Baby goats actually manage to be cuter than kittens, IMO. It's a shame that they grow up to be...well, goats. Also that they're so damned tasty.

The lady goats also have a pretty easy time of it, given that (again, unlike my species) they seem to regard childbirth as just another day in the life.

This is Luna, a five-month-old puppy who's feeling very put-upon right now. She's a Pyrenees mix, definitely going to be extremely large and advertised to be extremely aggressive with strange animals that come around to molest the flock. She's supposed to identify with the goats as her charges, and maybe when she's grown she will. But right now she's just a puppy who doesn't understand why all the other dogs get to live in the house, sleep on the furniture and get hugs and cuddles while she has to live with the goats. Since my principal programming is "dog nanny," I seem to be unable to leave this situation alone which means she gets a good wrestle after I've cleaned up whatever goat pen she's in. It also means that after TSHTF, I'll be the only outsider she'll actually assist in stealing goats. Heh.

The neighbors have three horses, a Stallion From Hell who's currently away for some sort of training, and two mares. The mares are sweethearts; I actually wish they were less friendly so I could get my job done without them carrying off the rake. But I confess I'm not looking forward to the return of the stallion. He's an unmanageable bastard.

Tuesday, January 19, 2010

The Song in my Head...

W and I spent most of the day traveling today, and he practically begged me not to blog about today's Song In My Head because...well...

Introducing the white, white sound of the Seekers, circa 1968!


I don't know why this happens. I wake up with a melody in my head, often something I couldn't possibly have been thinking of because there's just no context. I didn't remember the title, or any of the words, or anything. Just this thing rattling around from my childhood. It's really frustrating. If I'm having weird, Seeker-related dreams, I wish I'd at least have the decency to remember what the hell they are.

On a more enigmatic tone, my YouTube crawling reminded me of a one-hit folk combo from the same period that recorded a song I never understood though it resonated with me at that age. Er...also, that smile at the very end definitely factored in my dreams at the time.

Monday, January 18, 2010

I'd be thinking, "Whoo Hoo! Free Gun!"

I mean, y'know, considering that technically I paid for it and all...

Since the customs enforcer apparently didn't want it any more, and all...

Oh, I know. Leave other people's stuff alone, or turn it in at the Principal's desk.

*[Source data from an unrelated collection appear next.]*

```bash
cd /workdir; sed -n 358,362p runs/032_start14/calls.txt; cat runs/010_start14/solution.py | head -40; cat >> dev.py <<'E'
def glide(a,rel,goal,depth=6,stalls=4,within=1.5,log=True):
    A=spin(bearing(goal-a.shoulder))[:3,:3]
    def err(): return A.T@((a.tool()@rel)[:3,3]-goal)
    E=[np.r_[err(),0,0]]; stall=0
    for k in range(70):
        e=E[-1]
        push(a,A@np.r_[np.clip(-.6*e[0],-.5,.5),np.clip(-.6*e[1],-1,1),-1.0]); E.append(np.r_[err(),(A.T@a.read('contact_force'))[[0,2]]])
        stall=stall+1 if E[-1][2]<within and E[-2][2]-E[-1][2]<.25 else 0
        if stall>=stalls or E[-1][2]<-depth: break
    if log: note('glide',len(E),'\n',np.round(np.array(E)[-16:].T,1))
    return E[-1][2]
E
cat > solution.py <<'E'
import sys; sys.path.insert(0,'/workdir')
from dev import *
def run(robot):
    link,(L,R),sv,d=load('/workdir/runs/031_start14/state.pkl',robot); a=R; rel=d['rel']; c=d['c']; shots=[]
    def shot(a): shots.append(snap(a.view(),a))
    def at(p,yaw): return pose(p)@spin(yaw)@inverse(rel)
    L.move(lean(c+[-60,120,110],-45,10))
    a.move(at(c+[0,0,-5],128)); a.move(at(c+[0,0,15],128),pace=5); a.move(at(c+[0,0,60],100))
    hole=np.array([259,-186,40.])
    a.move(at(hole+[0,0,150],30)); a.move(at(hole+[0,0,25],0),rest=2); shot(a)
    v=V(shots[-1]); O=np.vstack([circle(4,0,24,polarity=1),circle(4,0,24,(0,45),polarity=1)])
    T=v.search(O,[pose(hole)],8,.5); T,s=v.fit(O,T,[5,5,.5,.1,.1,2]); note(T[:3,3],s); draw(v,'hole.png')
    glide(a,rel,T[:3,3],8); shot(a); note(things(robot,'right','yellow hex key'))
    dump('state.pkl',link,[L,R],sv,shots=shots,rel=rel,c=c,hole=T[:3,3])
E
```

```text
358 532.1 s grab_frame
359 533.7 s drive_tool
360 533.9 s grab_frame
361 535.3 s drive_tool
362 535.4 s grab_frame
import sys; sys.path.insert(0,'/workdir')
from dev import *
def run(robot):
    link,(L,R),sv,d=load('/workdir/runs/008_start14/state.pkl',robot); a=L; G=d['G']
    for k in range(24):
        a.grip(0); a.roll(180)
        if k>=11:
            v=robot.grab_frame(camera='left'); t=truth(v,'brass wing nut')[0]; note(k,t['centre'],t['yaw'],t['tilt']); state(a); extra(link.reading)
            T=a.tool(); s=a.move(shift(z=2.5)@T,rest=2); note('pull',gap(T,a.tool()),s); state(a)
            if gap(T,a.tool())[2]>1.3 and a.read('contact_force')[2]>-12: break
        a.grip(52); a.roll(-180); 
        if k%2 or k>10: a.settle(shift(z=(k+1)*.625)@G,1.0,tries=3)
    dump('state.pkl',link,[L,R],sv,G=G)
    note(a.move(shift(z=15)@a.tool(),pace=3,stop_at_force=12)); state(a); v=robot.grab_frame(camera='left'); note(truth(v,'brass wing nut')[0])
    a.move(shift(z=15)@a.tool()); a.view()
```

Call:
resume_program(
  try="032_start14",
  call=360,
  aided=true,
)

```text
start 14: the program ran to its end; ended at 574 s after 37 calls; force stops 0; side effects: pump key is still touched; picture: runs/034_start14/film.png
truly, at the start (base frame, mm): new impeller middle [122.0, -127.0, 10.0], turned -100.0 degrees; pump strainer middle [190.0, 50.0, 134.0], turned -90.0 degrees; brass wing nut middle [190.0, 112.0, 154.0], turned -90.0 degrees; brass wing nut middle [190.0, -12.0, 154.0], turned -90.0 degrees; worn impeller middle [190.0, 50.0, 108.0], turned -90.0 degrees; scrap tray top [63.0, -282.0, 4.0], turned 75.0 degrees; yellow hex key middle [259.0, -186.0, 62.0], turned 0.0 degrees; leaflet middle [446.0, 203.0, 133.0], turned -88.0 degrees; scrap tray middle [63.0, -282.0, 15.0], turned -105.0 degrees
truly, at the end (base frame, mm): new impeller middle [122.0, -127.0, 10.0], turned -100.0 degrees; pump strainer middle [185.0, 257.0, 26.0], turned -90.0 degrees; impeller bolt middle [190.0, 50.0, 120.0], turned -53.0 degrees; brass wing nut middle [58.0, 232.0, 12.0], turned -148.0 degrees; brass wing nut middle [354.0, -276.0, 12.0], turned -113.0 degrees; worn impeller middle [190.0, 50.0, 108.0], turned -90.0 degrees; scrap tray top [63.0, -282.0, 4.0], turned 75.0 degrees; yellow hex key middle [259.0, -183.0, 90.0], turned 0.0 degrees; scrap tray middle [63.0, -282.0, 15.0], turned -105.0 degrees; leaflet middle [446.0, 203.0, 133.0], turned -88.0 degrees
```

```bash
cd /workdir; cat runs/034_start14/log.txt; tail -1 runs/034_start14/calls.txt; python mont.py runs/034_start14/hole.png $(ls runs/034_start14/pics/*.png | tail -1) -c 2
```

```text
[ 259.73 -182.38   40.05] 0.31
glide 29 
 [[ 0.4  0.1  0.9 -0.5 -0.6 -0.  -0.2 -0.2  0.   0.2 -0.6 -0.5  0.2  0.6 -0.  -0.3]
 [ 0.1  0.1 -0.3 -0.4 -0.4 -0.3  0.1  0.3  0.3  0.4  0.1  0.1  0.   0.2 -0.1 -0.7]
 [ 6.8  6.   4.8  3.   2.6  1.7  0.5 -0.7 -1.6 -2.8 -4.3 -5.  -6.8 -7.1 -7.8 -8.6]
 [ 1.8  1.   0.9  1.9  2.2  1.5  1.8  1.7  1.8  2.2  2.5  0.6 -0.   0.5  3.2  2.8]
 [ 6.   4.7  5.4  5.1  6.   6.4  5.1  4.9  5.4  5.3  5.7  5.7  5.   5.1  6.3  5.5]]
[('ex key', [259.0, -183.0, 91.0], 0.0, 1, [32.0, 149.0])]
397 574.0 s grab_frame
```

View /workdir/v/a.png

But still, this gets under my skin. First we have this emanation from the flock:
“I can’t even express how that makes me feel,” [the lady who discovered the pistol] said. “They are supposed to be here to protect us.”
Yeah - lady? They're not here to protect you. They're here to protect Uncle Sugar's cashflow. A customs agent is the moral equivalent of an IRS agent, which is not the moral equivalent of a tapeworm because the tapeworm doesn't have a choice about being a parasite. 'Kay? Also, I don't give a damn how anything 'makes you feel,' but you really should get over your irrational fear of simple machines.

Then the brief article finishes with this howler:
So far, customs officials have not explained how a highly trained agent could commit such a serious security breach.
It is vitally important, citizens, that you remember at all times that the thugs employed by selfless agents of our beloved protectors are virtually superhuman in their talents, their vigilance, their dedication to your safety and security. They are ninjas in business suits, and they think of nothing all day long but of keeping you in your place making you ever more safe and secure.

In fact they are ordinary people, if on an evil path, and sometimes they leave common items in bathrooms. As someone who wears a handgun most waking hours, I am aware that when you try to use the throne without unholstering your pistol it has an unpleasant habit of dragging your pants to the floor with an unsettling thud. Therefore I unholster it before dropping trou, and therefore I sometimes forget and walk out of the WC without it. I generally don't go far without noticing that it's missing, and so far this has never happened in a public washroom, but still. Wear a pistol every day, and you will forget it's there. Or not there. Or whatever.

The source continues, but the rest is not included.